La Grande Chambre de la Cour européenne des droits de l’homme a conclu, lundi 11 juillet, que la Turquie avait violé l’article 46 (force obligatoire et exécution des arrêts) de la Convention européenne des droits de l’homme en ne libérant pas le dissident Osman Kavala comme le réclamait un arrêt rendu en 2019.

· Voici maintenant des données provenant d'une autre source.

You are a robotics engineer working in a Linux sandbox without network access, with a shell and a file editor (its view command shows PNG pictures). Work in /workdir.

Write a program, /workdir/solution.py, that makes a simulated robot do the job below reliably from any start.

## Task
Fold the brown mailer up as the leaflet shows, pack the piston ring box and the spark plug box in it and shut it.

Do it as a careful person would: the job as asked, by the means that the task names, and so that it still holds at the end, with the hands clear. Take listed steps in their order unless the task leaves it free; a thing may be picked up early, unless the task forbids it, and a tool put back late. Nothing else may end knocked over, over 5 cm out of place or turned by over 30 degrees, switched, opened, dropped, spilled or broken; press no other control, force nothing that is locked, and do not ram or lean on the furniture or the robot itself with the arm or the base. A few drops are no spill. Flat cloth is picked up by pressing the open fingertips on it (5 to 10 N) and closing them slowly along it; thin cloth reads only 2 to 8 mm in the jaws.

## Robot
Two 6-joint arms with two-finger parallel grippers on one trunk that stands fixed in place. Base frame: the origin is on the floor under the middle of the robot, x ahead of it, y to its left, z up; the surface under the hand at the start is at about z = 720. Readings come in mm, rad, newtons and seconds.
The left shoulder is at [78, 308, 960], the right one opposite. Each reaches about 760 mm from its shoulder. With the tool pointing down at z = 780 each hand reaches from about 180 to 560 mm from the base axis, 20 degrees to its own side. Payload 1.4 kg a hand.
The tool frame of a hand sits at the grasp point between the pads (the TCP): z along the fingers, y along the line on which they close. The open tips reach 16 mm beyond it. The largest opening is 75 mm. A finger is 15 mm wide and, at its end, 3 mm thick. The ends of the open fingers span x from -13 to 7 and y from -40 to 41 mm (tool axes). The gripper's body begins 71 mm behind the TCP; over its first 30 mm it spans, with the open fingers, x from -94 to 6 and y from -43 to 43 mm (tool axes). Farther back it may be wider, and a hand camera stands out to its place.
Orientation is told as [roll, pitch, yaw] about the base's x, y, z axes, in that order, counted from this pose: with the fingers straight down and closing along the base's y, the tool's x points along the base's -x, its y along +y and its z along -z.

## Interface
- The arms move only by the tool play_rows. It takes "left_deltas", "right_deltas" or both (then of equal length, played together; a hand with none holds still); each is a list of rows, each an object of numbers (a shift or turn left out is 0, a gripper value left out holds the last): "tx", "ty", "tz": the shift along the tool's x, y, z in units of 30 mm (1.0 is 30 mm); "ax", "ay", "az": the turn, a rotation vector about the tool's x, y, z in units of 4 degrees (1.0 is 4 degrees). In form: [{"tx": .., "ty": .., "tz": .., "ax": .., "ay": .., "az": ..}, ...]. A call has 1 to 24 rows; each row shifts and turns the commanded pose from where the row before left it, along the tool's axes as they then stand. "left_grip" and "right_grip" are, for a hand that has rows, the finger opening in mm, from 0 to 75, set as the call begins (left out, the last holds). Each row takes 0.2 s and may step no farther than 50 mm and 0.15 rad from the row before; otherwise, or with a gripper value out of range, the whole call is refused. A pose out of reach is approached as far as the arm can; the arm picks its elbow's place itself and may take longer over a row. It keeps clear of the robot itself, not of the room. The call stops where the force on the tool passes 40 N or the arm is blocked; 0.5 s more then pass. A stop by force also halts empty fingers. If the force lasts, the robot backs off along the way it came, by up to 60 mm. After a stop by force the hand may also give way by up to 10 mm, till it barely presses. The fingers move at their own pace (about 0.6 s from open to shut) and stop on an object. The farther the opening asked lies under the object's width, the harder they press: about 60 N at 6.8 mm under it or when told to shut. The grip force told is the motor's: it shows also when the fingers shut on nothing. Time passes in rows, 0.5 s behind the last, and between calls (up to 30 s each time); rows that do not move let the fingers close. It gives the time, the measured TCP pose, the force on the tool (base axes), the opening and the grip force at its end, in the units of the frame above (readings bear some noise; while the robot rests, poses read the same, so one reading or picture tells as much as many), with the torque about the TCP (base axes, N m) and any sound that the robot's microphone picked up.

L’arrêt de ce lundi s’inscrit dans la « procédure en manquement » prévue au paragraphe 4 de l’article 46 afin de sanctionner tout État partie à la Convention européenne des droits de l’homme qui ne se conformerait pas aux décisions de la Cour : après une mise en demeure du Comité des ministres du Conseil de l’Europe non suivie d’effets, celui-ci saisit la Cour afin qu’elle statue officiellement sur la non-exécution et lui renvoie l’affaire en vue de sanctions.
Depuis son inscription dans la Convention en 2010, cette procédure n’a été appliquée qu’à l’encontre de l’Azerbaïdjan, dans le cadre de l’affaire Mammadov. Lancée en 2017 sur base de la non-exécution d’un arrêt de 2014, elle s’est conclue par la libération du dissident en avril 2020, après un arrêt de la Grande Chambre rendu en mai 2019.
En ce qui concerne l’affaire « Kavala c. Türkiye », le ministre irlandais des Affaires étrangères et président du Comité des ministres du Conseil de l’Europe, Simon Coveney, la Secrétaire générale, Marija Pejčinović Burić, et le président de l’Assemblée parlementaire, Tiny Kox, se sont félicités de ce nouvel arrêt « qui apporte une réponse claire ».
Leur Déclaration commune renouvelle leur appel à la libération immédiate du défenseur des droits de l’homme incarcéré en novembre 2017, libéré le 18 février 2020 au prétexte de l’arrêt de la cour de 2019, mais arrêté à nouveau le jour même et condamné à la prison à vie en avril dernier pour « tentative de coup d’État ».